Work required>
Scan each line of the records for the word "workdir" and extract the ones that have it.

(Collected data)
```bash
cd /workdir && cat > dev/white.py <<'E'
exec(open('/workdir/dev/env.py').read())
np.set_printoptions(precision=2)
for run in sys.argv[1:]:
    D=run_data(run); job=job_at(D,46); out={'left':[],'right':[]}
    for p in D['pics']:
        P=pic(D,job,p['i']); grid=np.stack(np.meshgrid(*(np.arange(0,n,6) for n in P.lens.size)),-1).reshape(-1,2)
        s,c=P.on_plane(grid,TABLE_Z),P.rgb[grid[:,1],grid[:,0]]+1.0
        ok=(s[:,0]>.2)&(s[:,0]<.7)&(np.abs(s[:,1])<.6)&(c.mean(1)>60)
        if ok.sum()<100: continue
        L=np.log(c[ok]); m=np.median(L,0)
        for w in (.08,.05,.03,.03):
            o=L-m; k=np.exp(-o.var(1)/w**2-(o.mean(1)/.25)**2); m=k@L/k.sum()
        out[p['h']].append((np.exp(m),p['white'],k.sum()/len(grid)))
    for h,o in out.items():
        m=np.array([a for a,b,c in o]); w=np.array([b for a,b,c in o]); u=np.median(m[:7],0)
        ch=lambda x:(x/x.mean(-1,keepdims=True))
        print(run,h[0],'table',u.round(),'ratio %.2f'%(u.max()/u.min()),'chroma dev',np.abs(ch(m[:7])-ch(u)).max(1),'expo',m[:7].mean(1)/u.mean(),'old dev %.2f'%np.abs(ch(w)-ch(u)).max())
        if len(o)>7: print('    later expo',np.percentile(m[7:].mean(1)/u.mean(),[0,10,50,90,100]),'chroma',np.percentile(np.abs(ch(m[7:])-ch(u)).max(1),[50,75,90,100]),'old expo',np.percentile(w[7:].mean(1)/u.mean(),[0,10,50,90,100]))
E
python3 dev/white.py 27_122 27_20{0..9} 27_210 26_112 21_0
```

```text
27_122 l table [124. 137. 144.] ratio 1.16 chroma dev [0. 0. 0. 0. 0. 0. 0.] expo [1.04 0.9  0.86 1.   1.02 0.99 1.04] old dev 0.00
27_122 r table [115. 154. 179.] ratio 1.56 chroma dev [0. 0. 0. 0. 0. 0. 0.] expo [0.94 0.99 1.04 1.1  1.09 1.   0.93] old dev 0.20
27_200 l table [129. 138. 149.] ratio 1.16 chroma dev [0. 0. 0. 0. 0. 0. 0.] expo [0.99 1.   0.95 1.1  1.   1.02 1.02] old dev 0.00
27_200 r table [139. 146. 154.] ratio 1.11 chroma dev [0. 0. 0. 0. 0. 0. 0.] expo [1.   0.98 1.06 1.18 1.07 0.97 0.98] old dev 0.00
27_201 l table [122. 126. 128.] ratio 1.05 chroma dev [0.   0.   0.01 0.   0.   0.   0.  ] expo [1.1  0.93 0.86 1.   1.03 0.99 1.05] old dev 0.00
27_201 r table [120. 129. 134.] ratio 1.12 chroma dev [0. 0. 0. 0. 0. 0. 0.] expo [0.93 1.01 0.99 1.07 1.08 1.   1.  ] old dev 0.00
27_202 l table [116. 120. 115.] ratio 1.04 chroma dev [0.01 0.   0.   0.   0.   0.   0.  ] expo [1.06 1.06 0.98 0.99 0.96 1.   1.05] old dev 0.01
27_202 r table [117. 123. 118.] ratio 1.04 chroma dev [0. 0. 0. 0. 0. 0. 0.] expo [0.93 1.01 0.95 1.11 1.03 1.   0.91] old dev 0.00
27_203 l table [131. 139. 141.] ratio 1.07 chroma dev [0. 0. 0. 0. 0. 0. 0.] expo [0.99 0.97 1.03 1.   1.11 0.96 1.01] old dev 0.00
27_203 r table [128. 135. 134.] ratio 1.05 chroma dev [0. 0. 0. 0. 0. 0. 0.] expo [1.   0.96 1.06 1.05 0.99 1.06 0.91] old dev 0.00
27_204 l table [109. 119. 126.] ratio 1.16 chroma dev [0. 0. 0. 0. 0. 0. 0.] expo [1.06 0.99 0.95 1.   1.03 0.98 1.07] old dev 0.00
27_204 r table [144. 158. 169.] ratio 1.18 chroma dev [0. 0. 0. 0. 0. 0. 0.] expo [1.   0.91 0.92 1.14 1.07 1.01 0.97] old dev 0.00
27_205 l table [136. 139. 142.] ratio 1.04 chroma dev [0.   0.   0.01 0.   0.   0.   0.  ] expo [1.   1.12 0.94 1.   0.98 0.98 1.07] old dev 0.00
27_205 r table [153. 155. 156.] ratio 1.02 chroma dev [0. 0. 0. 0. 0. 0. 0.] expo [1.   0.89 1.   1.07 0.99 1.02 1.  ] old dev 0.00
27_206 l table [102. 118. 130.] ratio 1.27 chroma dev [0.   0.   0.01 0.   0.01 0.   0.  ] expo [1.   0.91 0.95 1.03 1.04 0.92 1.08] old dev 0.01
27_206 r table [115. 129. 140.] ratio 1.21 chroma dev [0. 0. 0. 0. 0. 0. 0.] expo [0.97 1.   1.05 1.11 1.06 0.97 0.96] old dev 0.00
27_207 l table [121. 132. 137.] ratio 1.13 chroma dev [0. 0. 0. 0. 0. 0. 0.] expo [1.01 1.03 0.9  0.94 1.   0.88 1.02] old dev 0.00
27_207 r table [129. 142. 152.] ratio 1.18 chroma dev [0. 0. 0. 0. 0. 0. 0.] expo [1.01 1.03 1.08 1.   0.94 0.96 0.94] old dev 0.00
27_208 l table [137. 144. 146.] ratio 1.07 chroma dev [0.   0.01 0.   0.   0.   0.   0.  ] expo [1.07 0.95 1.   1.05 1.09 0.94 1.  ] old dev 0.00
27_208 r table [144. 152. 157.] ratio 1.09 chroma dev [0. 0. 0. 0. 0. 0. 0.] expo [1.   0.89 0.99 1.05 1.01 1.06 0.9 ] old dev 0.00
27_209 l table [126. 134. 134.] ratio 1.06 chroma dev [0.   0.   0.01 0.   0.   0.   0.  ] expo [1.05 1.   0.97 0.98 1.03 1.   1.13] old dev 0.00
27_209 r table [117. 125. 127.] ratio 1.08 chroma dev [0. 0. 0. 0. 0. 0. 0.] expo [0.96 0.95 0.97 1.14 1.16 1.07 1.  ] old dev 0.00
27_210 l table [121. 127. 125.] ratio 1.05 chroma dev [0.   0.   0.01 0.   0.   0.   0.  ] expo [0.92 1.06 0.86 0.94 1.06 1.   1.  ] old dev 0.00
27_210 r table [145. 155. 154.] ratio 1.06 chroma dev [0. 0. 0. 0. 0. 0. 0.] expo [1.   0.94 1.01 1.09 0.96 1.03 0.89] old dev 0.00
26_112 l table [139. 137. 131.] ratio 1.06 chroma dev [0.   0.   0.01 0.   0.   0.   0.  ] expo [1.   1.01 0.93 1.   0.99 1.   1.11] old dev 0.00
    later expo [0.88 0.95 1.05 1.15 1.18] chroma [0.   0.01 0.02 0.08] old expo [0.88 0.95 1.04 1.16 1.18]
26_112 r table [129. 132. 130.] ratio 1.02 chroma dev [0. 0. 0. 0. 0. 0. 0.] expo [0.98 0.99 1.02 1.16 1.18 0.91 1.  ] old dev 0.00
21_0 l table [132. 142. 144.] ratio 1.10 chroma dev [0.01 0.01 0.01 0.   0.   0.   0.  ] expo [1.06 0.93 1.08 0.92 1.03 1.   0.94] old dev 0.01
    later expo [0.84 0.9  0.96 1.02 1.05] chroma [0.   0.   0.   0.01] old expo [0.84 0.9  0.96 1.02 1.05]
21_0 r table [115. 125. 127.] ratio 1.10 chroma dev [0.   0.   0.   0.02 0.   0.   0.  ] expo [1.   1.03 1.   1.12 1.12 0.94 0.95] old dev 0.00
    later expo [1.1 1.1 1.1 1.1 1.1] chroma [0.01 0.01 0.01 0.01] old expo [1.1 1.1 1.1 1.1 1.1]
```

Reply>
cd /workdir && cat > dev/white.py <<'E'
exec(open('/workdir/dev/env.py').read())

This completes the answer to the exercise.